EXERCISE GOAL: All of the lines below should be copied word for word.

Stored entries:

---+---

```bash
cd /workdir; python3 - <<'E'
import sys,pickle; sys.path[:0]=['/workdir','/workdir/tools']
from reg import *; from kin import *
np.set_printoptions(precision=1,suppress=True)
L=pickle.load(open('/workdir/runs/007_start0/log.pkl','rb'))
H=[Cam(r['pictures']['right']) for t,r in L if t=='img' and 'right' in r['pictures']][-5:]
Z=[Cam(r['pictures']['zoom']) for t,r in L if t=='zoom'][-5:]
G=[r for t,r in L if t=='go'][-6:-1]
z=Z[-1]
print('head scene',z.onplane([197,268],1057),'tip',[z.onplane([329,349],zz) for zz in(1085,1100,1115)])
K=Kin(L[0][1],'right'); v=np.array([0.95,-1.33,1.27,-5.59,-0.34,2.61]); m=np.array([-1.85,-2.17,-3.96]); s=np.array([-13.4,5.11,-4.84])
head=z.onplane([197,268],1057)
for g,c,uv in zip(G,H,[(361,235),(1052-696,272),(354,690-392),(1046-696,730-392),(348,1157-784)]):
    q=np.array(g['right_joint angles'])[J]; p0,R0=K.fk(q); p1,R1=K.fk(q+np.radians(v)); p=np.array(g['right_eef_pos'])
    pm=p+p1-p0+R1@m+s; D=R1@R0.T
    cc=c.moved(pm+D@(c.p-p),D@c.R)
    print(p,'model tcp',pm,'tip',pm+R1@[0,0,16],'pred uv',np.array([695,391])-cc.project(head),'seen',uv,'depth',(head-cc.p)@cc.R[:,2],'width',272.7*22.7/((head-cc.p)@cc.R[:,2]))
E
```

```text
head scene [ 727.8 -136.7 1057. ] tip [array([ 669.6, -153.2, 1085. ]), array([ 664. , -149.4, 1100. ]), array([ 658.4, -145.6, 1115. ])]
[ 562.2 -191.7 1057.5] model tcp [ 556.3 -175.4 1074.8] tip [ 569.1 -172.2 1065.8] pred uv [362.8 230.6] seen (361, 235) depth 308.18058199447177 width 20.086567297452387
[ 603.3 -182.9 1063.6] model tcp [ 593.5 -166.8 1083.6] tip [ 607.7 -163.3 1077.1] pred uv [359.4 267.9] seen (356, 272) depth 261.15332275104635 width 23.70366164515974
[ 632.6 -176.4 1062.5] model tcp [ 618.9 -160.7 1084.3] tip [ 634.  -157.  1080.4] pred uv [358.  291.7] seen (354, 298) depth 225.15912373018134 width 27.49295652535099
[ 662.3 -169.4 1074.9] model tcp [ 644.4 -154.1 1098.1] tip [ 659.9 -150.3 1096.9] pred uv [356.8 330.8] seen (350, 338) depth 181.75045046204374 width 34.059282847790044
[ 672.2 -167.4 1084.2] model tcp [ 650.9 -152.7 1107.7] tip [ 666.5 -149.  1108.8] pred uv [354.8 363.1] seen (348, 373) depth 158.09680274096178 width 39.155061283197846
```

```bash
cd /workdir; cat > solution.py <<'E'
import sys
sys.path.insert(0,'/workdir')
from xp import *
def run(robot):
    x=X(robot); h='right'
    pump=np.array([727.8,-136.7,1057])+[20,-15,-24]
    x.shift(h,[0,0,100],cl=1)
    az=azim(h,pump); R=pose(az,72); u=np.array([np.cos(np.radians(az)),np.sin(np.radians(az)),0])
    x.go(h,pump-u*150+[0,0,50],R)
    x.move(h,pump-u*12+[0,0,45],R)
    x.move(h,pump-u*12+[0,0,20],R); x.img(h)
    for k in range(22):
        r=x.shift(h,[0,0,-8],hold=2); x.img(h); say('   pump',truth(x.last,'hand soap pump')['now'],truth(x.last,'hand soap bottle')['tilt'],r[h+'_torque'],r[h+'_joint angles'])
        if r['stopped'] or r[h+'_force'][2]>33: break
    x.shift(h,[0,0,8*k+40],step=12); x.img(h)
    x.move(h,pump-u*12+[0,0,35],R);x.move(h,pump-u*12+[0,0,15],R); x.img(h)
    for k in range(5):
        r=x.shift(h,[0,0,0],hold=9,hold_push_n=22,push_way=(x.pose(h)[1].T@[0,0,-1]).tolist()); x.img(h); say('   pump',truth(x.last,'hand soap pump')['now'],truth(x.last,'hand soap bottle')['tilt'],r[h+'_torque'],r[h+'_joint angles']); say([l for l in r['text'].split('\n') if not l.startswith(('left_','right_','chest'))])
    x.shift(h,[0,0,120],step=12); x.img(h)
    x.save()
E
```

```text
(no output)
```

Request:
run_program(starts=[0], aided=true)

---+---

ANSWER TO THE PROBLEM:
```bash
cd /workdir; python3 - <<'E'
import sys,pickle; sys.path[:0]=['/workdir','/workdir/tools']
from reg import *; from kin import *
np.set_printoptions(precision=1,suppress=True)
L=pickle.load(open('/workdir/runs/007_start0/log.pkl','rb'))
H=[Cam(r['pictures']['right']) for t,r in L if t=='img' and 'right' in r['pictures']][-5:]
Z=[Cam(r['pictures']['zoom']) for t,r in L if t=='zoom'][-5:]
G=[r for t,r in L if t=='go'][-6:-1]
z=Z[-1]
print('head scene',z.onplane([197,268],1057),'tip',[z.onplane([329,349],zz) for zz in(1085,1100,1115)])
K=Kin(L[0][1],'right'); v=np.array([0.95,-1.33,1.27,-5.59,-0.34,2.61]); m=np.array([-1.85,-2.17,-3.96]); s=np.array([-13.4,5.11,-4.84])
head=z.onplane([197,268],1057)
for g,c,uv in zip(G,H,[(361,235),(1052-696,272),(354,690-392),(1046-696,730-392),(348,1157-784)]):
    q=np.array(g['right_joint angles'])[J]; p0,R0=K.fk(q); p1,R1=K.fk(q+np.radians(v)); p=np.array(g['right_eef_pos'])
    pm=p+p1-p0+R1@m+s; D=R1@R0.T
    cc=c.moved(pm+D@(c.p-p),D@c.R)
    print(p,'model tcp',pm,'tip',pm+R1@[0,0,16],'pred uv',np.array([695,391])-cc.project(head),'seen',uv,'depth',(head-cc.p)@cc.R[:,2],'width',272.7*22.7/((head-cc.p)@cc.R[:,2]))
E
```

```text
head scene [ 727.8 -136.7 1057. ] tip [array([ 669.6, -153.2, 1085. ]), array([ 664. , -149.4, 1100. ]), array([ 658.4, -145.6, 1115. ])]
[ 562.2 -191.7 1057.5] model tcp [ 556.3 -175.4 1074.8] tip [ 569.1 -172.2 1065.8] pred uv [362.8 230.6] seen (361, 235) depth 308.18058199447177 width 20.086567297452387
[ 603.3 -182.9 1063.6] model tcp [ 593.5 -166.8 1083.6] tip [ 607.7 -163.3 1077.1] pred uv [359.4 267.9] seen (356, 272) depth 261.15332275104635 width 23.70366164515974
[ 632.6 -176.4 1062.5] model tcp [ 618.9 -160.7 1084.3] tip [ 634.  -157.  1080.4] pred uv [358.  291.7] seen (354, 298) depth 225.15912373018134 width 27.49295652535099
[ 662.3 -169.4 1074.9] model tcp [ 644.4 -154.1 1098.1] tip [ 659.9 -150.3 1096.9] pred uv [356.8 330.8] seen (350, 338) depth 181.75045046204374 width 34.059282847790044
[ 672.2 -167.4 1084.2] model tcp [ 650.9 -152.7 1107.7] tip [ 666.5 -149.  1108.8] pred uv [354.8 363.1] seen (348, 373) depth 158.09680274096178 width 39.155061283197846
```

```bash
cd /workdir; cat > solution.py <<'E'
import sys
sys.path.insert(0,'/workdir')
from xp import *
def run(robot):
    x=X(robot); h='right'
    pump=np.array([727.8,-136.7,1057])+[20,-15,-24]
    x.shift(h,[0,0,100],cl=1)
    az=azim(h,pump); R=pose(az,72); u=np.array([np.cos(np.radians(az)),np.sin(np.radians(az)),0])
    x.go(h,pump-u*150+[0,0,50],R)
    x.move(h,pump-u*12+[0,0,45],R)
    x.move(h,pump-u*12+[0,0,20],R); x.img(h)
    for k in range(22):
        r=x.shift(h,[0,0,-8],hold=2); x.img(h); say('   pump',truth(x.last,'hand soap pump')['now'],truth(x.last,'hand soap bottle')['tilt'],r[h+'_torque'],r[h+'_joint angles'])
        if r['stopped'] or r[h+'_force'][2]>33: break
    x.shift(h,[0,0,8*k+40],step=12); x.img(h)
    x.move(h,pump-u*12+[0,0,35],R);x.move(h,pump-u*12+[0,0,15],R); x.img(h)
    for k in range(5):
        r=x.shift(h,[0,0,0],hold=9,hold_push_n=22,push_way=(x.pose(h)[1].T@[0,0,-1]).tolist()); x.img(h); say('   pump',truth(x.last,'hand soap pump')['now'],truth(x.last,'hand soap bottle')['tilt'],r[h+'_torque'],r[h+'_joint angles']); say([l for l in r['text'].split('\n') if not l.startswith(('left_','right_','chest'))])
    x.shift(h,[0,0,120],step=12); x.img(h)
    x.save()
E
```

```text
(no output)
```

Request:
run_program(starts=[0], aided=true)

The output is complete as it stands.